Конечно же, Морикава не отправлял Хизаши за ним из переживания, а Хизаши сам напросился в помощь Кенте. Тот догадывался, отчего Мацумото так поступил, ведь на сердце было тяжело, а у ниточки, что их теперь связывала, две стороны.

– Не нравится мне, как складно ты поешь, – все же усомнился Сакурада. Оммёдзи расположили в доме семьи Юсэя, и женщины на радостях пытались угостить их самым вкусным, что у них было. Повод значимый – проклятие врат Ёми больше не тяготело над деревней, ее жители отныне обрели свободу.
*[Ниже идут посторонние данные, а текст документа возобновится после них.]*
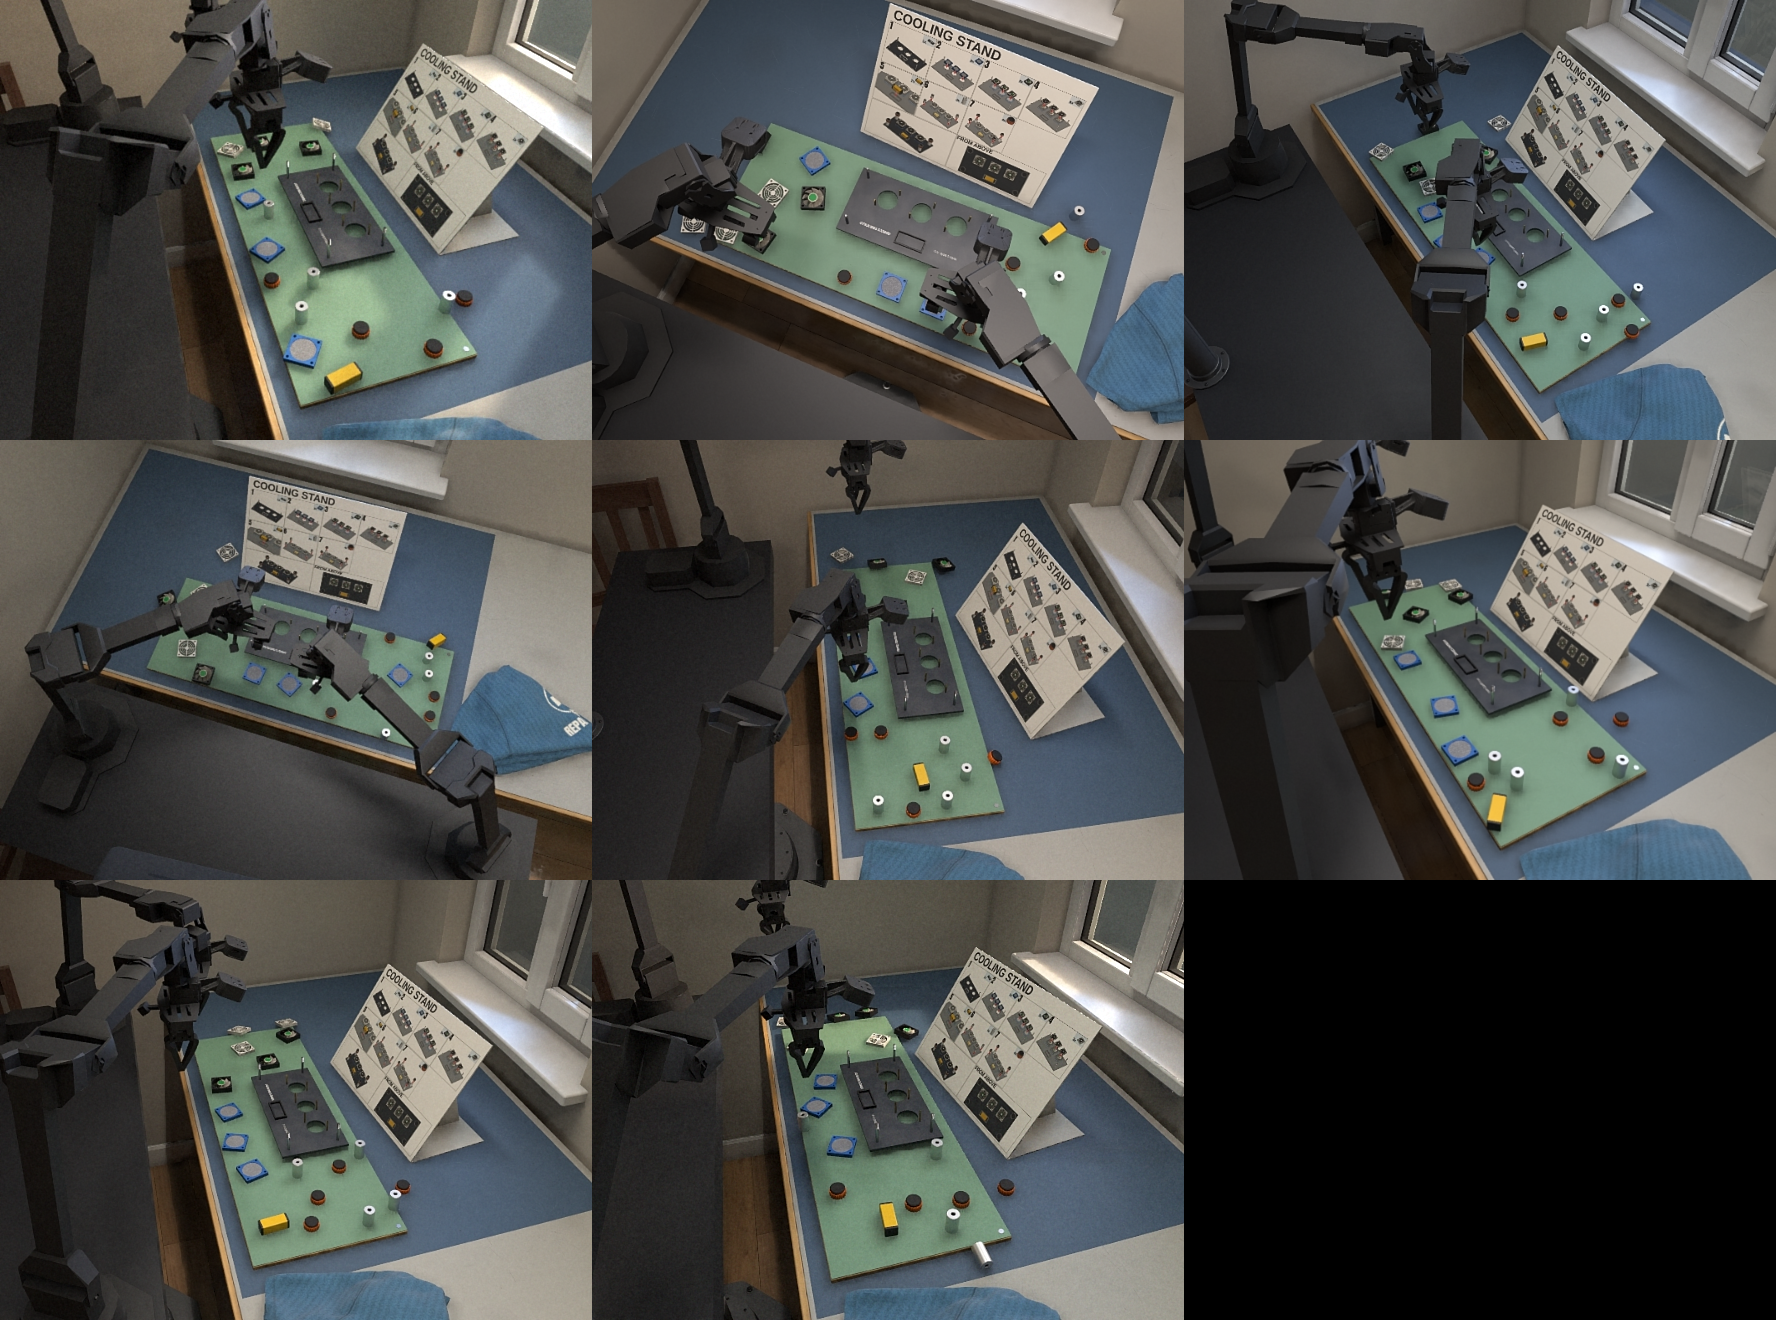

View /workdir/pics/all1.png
– Оставь мальчика, у него горе, – попросил Морикава, памятуя о том, что след отца привел Кенту в Ёми, а это дорога в один конец. – Пусть они только вошли в проем и вскоре вышли, это серьезное испытание даже для опытного оммёдзи. Хорошо что обошлось без последствий.

– Вошли и вышли, говоришь? – взгляд Сакурады был тяжелее его меча. – Как же Куматани умудрился потерять ножны? Чтобы это сделать, надо зачем-то обнажить меч.

– Я… – Кента на миг запнулся, но смог закончить твердо и уверенно: – Мертвецы казались опасными.

– Да, Тоши… Сакурада-сэнсэй, – Морикава успел поправиться, чтобы не попрать его авторитет перед учениками, – ты бы первым выхватил Гэкко и принялся все вокруг крошить.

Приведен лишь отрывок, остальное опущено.